2. To ratify the selection of Coopers and Lybrand L.L.P. as independent
auditors for the fiscal year ending December 31, 1996.
3. To act upon such other matters as may properly come before the
meeting or any adjournment thereof.
Only stockholders of record at the close of business on September 16, 1996,
will be entitled to vote at the meeting either in person, or by proxy.
In order to insure that your shares are represented and are voted in
accordance with your wishes, KINDLY DATE AND SIGN THE ENCLOSED PROXY AND RETURN
IT PROMPTLY IN THE ACCOMPANYING ENVELOPE. You are cordially invited to attend
the meeting and, if you do so, you may personally vote your shares regardless of
whether you have previously submitted a signed proxy to the Company.
By order of the Board of Directors.
/s/John D. Filipowicz
JOHN D. FILIPOWICZ
Corporate Secretary
September 18, 1996
<PAGE>
MERCOM, INC.
PROXY STATEMENT
This proxy statement is furnished to the stockholders of Mercom, Inc., a
Delaware corporation (the "Company"), in connection with the solicitation of
proxies by the Board of Directors of the Company, for use at the Annual Meeting
of Stockholders (the "Meeting") to be held on October 10, 1996, at 10:00 A.M.

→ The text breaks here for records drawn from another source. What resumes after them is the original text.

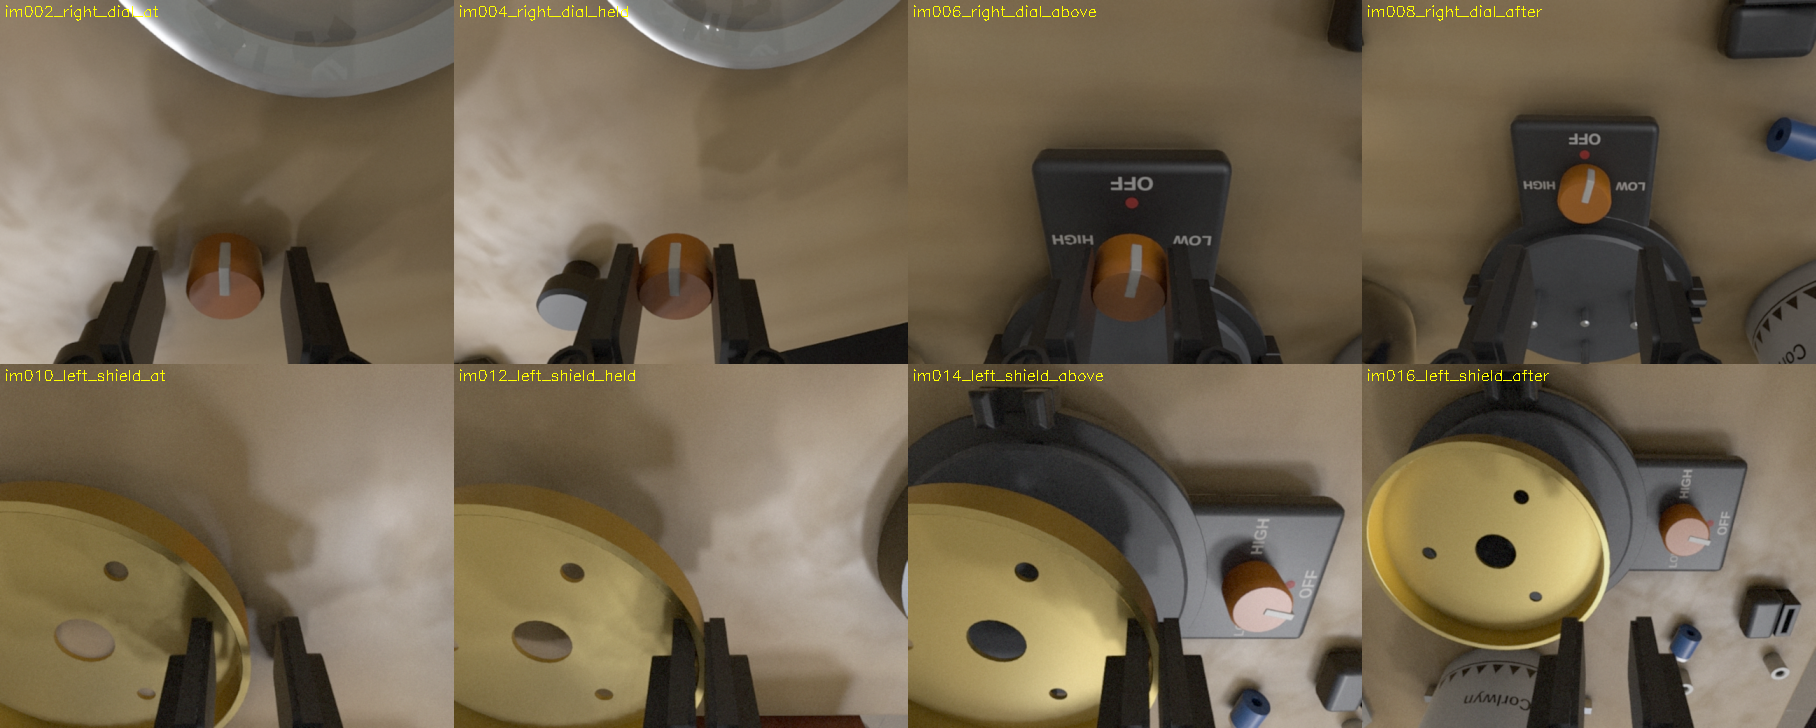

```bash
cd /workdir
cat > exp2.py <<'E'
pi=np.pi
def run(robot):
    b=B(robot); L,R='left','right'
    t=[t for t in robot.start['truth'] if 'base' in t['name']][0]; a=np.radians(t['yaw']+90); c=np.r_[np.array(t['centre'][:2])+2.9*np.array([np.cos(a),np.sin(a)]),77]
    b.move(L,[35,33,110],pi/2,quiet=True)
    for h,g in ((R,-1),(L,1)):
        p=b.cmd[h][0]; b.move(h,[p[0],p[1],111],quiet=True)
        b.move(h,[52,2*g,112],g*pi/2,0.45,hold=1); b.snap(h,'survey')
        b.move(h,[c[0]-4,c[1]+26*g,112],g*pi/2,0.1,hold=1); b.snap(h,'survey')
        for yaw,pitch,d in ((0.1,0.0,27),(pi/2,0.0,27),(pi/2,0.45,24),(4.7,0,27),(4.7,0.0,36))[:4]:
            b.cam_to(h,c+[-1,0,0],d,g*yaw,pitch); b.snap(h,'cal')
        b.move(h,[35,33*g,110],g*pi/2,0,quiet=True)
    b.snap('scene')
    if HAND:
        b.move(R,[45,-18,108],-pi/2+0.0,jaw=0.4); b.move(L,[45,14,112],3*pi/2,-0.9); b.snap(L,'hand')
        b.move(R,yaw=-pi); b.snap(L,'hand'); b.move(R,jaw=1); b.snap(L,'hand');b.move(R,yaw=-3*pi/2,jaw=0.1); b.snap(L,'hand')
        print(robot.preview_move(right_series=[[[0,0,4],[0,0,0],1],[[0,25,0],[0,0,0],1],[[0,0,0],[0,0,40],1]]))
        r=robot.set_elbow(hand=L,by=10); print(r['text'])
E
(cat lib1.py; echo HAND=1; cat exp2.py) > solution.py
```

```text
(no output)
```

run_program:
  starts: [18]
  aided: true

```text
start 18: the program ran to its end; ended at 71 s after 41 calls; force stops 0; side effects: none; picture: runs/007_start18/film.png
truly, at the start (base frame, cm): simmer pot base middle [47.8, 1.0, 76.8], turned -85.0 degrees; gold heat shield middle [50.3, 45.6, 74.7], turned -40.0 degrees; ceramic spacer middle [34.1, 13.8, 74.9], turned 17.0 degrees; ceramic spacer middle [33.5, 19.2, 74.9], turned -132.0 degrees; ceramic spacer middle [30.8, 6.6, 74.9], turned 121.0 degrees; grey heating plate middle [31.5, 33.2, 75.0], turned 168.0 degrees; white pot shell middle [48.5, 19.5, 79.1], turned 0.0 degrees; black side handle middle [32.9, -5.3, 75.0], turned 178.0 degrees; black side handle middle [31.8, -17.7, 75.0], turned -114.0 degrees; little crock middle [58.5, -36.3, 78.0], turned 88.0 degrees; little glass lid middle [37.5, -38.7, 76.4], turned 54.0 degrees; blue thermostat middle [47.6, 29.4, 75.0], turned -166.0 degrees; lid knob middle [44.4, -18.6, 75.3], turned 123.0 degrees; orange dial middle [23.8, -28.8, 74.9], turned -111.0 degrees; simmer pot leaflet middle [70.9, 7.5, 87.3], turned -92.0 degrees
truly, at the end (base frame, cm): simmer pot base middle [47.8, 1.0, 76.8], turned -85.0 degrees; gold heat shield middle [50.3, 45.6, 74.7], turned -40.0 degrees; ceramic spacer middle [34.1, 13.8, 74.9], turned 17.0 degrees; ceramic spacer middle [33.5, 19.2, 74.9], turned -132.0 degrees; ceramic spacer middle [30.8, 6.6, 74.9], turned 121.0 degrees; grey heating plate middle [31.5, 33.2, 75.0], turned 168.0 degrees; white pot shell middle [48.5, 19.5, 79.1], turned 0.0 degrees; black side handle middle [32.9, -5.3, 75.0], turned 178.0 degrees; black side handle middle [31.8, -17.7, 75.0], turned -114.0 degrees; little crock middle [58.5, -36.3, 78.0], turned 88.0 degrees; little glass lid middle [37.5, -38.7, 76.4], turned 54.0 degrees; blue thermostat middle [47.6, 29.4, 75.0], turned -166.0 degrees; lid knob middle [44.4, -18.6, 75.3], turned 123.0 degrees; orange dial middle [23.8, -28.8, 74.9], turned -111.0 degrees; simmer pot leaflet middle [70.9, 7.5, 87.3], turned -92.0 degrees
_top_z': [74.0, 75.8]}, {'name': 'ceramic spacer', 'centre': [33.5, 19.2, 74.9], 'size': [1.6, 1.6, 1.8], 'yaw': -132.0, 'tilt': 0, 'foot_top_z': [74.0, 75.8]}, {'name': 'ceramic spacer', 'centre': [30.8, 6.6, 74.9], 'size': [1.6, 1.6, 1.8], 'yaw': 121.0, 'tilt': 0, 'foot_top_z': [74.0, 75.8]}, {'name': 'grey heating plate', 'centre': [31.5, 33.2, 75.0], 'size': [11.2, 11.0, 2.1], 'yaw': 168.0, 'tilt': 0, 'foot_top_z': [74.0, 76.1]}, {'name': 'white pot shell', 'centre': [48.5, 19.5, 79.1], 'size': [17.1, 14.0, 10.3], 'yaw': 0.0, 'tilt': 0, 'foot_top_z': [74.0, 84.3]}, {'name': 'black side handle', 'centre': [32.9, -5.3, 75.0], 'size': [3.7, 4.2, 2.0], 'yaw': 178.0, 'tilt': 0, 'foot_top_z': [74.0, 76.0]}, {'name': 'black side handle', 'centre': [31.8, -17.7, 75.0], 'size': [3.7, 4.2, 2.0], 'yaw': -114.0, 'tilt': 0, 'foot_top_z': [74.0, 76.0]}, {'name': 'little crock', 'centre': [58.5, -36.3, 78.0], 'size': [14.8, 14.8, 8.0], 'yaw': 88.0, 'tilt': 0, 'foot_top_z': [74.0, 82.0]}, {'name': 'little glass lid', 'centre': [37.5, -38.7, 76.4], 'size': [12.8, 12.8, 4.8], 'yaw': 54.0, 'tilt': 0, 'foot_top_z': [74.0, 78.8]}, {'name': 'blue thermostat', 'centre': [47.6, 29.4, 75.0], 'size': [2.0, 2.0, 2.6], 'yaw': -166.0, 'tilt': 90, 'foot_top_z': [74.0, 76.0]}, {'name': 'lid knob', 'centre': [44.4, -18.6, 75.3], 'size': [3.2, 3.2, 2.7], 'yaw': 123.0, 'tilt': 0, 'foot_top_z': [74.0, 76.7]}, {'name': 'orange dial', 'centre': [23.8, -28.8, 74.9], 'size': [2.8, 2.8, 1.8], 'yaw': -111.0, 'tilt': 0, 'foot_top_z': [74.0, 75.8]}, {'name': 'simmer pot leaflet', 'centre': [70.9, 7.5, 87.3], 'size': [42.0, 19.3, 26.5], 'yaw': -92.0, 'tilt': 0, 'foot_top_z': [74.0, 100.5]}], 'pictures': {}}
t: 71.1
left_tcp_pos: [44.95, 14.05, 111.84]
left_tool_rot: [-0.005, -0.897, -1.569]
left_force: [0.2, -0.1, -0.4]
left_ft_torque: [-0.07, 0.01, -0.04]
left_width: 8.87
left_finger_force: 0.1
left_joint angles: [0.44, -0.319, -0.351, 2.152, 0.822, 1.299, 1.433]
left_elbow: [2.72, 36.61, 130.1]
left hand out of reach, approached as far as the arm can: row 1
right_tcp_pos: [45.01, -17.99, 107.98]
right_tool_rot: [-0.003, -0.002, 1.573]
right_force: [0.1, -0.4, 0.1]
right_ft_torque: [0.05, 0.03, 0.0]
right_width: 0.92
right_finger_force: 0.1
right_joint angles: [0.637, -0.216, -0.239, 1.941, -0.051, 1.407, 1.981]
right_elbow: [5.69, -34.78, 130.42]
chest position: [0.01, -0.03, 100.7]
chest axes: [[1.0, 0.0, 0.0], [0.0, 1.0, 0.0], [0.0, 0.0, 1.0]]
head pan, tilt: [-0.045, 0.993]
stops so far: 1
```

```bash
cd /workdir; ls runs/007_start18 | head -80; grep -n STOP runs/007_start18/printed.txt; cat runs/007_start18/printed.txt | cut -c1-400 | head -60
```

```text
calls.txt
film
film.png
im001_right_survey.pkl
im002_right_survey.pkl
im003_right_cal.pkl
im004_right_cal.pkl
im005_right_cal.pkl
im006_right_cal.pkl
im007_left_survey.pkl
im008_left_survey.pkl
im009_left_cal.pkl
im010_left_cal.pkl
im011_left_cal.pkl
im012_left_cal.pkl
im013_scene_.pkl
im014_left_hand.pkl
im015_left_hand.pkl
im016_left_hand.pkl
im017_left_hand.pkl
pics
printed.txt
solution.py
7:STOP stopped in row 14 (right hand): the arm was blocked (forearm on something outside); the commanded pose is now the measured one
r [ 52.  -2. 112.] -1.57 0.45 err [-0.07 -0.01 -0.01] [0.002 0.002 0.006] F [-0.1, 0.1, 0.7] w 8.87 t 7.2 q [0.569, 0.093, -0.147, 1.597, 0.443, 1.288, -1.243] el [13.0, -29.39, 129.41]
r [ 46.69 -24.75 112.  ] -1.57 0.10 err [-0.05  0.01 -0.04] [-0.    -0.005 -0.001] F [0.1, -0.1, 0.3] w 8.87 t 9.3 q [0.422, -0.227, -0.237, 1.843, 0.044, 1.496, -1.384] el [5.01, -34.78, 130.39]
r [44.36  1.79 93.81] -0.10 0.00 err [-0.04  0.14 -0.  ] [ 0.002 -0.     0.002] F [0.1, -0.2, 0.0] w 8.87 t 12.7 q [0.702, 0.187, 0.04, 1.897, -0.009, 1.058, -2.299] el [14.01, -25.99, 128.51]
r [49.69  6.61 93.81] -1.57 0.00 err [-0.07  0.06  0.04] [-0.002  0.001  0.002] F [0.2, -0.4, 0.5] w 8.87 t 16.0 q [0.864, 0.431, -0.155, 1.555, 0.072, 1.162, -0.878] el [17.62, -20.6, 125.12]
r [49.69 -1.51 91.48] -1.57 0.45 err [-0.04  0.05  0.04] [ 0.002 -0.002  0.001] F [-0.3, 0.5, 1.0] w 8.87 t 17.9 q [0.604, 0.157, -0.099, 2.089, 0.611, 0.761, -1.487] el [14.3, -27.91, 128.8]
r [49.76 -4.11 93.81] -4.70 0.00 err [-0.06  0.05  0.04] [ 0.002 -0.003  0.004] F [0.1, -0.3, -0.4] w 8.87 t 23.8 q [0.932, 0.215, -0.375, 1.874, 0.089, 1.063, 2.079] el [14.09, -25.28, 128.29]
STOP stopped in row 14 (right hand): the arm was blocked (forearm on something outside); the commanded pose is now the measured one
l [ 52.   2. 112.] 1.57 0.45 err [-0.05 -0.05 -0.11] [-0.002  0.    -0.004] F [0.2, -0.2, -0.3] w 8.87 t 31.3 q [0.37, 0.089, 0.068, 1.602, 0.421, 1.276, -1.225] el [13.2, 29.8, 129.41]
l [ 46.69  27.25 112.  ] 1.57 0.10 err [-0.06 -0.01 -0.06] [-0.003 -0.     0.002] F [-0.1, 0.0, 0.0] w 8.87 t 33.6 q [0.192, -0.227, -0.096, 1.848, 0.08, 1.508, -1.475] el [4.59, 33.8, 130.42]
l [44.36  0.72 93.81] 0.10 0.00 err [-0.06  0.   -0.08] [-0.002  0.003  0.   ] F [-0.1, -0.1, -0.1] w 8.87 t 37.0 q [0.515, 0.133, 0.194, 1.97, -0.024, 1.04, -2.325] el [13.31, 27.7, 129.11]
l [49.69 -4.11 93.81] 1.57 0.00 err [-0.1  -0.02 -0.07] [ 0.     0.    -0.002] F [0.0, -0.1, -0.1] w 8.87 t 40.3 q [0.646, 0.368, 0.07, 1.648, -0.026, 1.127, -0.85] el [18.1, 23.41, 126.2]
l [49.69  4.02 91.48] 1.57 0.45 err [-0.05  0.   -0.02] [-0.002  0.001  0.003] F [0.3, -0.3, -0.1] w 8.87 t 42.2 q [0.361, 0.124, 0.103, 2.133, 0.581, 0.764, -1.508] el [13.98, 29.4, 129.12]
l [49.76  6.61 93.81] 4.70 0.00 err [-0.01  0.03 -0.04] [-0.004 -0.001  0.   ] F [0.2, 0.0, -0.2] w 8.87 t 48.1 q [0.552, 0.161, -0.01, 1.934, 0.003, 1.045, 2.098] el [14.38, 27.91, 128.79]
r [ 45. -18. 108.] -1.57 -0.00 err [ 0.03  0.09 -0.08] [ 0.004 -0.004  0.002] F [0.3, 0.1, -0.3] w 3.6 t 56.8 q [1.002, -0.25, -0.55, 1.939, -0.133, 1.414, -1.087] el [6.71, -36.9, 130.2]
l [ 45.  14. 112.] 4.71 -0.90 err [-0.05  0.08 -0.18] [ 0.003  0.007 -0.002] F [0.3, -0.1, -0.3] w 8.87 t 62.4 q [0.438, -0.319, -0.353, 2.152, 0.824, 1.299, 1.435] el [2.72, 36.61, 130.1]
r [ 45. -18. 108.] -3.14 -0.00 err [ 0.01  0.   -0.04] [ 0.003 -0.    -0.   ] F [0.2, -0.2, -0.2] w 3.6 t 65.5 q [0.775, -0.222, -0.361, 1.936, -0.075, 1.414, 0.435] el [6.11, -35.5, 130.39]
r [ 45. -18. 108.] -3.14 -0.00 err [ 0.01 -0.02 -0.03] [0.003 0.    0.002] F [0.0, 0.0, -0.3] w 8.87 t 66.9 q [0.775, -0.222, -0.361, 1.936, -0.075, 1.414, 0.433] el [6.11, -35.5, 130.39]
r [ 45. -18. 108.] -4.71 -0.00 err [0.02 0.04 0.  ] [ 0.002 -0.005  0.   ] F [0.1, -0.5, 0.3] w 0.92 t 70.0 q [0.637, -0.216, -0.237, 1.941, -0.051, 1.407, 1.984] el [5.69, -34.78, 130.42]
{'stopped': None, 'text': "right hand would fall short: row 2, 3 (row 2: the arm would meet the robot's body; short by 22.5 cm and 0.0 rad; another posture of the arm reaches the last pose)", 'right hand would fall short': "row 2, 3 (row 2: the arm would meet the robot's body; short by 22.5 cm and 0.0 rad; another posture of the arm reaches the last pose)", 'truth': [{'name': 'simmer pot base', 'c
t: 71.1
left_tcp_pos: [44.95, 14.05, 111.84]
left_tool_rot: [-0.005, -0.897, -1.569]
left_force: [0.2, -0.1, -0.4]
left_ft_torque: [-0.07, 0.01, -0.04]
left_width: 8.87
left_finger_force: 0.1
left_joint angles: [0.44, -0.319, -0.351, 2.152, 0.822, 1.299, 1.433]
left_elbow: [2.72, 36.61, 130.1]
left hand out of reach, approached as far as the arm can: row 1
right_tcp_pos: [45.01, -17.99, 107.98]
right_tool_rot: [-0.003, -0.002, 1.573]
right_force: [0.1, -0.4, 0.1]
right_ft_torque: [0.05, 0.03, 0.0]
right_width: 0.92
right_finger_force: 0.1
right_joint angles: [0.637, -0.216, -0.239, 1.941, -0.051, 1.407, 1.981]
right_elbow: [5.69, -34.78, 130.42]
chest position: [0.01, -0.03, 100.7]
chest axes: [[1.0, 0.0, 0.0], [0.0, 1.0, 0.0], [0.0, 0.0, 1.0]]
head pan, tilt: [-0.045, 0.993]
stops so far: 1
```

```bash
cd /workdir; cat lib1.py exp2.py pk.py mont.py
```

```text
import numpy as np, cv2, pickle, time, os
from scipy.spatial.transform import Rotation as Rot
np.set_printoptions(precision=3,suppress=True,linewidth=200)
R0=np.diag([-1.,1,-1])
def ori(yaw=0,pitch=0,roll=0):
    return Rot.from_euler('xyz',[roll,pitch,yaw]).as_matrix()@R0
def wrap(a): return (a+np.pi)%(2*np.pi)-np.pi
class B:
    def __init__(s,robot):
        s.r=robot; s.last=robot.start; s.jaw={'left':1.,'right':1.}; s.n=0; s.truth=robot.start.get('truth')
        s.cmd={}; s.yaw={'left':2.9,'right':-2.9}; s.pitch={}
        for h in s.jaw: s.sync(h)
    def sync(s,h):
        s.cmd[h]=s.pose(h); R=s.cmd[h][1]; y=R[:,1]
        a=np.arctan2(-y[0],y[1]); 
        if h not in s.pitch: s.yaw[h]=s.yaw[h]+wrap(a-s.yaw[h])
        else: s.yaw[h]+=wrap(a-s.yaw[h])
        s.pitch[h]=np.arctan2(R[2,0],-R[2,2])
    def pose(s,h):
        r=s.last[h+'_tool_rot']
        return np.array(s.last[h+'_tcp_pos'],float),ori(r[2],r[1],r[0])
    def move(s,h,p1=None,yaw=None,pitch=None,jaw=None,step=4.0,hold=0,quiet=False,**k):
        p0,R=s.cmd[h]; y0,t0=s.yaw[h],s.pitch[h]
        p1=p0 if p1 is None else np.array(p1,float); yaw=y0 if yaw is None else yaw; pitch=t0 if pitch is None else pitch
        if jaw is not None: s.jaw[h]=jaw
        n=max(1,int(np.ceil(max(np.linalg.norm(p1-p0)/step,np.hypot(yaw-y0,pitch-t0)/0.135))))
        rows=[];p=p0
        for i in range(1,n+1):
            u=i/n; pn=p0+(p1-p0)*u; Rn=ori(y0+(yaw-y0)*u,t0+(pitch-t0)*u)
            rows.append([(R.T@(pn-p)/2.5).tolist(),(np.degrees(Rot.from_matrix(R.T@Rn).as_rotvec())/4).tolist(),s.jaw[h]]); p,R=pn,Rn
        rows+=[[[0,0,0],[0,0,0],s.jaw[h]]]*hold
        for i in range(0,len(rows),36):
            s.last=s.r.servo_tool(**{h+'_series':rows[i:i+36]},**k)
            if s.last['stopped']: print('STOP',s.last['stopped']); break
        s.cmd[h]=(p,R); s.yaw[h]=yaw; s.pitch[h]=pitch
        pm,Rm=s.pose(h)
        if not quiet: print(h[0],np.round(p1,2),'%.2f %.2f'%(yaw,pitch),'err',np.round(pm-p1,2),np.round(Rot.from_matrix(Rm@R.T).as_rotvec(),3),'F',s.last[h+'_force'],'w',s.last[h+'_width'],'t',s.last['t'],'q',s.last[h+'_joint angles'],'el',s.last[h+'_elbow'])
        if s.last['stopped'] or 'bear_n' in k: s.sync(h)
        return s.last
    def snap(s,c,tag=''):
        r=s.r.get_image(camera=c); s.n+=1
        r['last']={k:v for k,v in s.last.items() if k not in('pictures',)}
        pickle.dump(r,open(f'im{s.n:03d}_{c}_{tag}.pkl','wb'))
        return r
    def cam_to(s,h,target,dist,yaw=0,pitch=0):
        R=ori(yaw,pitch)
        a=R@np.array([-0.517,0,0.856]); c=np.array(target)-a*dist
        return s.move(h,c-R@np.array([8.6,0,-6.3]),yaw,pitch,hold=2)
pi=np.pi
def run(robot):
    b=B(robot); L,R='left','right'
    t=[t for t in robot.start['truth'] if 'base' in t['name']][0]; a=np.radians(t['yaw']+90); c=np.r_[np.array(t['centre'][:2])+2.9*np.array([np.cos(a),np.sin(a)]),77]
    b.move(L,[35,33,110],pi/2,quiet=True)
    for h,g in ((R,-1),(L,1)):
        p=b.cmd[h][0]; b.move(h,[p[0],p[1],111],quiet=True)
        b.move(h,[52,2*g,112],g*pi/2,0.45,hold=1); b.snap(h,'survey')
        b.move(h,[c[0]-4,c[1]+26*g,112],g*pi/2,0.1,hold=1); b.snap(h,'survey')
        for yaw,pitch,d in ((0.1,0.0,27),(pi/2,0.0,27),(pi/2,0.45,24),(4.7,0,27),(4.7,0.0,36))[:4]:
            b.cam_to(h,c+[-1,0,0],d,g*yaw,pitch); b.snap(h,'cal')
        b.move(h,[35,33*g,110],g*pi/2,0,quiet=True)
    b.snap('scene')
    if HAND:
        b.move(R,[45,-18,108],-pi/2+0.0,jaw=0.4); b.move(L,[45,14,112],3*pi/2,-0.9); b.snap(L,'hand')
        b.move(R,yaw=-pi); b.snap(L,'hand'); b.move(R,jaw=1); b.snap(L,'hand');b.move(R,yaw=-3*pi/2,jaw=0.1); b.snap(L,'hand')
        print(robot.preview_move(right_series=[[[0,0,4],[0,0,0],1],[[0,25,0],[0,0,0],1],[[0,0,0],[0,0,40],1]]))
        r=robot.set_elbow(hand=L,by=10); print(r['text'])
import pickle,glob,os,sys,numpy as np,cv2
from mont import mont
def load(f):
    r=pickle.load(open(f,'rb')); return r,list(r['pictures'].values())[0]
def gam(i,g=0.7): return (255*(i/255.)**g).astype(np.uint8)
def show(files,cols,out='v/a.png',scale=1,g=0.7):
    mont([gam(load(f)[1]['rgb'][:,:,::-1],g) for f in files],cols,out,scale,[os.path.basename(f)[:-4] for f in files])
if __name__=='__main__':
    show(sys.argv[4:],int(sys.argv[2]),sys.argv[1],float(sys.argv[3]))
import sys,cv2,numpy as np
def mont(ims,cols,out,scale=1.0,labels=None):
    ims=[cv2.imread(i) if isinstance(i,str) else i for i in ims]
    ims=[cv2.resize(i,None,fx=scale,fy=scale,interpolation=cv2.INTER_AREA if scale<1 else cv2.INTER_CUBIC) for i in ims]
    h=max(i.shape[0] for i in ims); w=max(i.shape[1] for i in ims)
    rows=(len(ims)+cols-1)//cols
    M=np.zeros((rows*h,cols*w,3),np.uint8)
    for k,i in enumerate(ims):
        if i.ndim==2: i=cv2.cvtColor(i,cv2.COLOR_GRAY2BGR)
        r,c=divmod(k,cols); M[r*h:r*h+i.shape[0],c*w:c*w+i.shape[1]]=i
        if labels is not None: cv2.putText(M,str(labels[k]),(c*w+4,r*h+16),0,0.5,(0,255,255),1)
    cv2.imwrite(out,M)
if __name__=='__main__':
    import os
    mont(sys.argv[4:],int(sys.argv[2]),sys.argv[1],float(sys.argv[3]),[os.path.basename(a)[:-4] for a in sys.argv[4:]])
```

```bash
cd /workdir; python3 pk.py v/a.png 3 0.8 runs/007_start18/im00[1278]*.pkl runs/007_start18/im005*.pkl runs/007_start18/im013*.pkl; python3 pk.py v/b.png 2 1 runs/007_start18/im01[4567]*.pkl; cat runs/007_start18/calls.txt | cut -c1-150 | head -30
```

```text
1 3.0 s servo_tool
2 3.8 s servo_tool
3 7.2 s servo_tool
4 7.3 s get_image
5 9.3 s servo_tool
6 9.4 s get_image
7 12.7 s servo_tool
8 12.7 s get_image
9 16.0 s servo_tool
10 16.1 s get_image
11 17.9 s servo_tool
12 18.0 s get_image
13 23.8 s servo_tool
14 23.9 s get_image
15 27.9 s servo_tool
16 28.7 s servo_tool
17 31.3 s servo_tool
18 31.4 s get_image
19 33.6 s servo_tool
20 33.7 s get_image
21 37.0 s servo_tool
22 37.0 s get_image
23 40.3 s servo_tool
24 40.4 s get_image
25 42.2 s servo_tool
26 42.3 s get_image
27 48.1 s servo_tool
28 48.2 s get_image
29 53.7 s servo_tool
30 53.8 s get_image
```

local time, at the Company's executive offices, 105 Carnegie Center, Princeton,
New Jersey, and at any adjournment or postponement thereof. Shares represented
by properly executed proxies will be voted at the meeting, in accordance with
the directions set forth therein. If no direction is specified, the shares will
be voted by the persons named as proxy holders in favor of Proposals 1 and 2.
As to any other business which may properly come before the Meeting and be
submitted to a vote of stockholders, proxies will be voted in the best judgment
of the designated proxy holders. The form of proxy enclosed is for use by a
stockholder if the stockholder is unable to attend or does not desire to vote in
person. Any proxy may be revoked at any time insofar as it has not been
exercised. Stockholders may revoke proxies by written notice to the Company, by
delivery of a proxy bearing a later date, or by personally appearing at the
Meeting and casting a contrary vote. This proxy statement and the accompanying
proxy are being mailed to stockholders on or about September 18, 1996.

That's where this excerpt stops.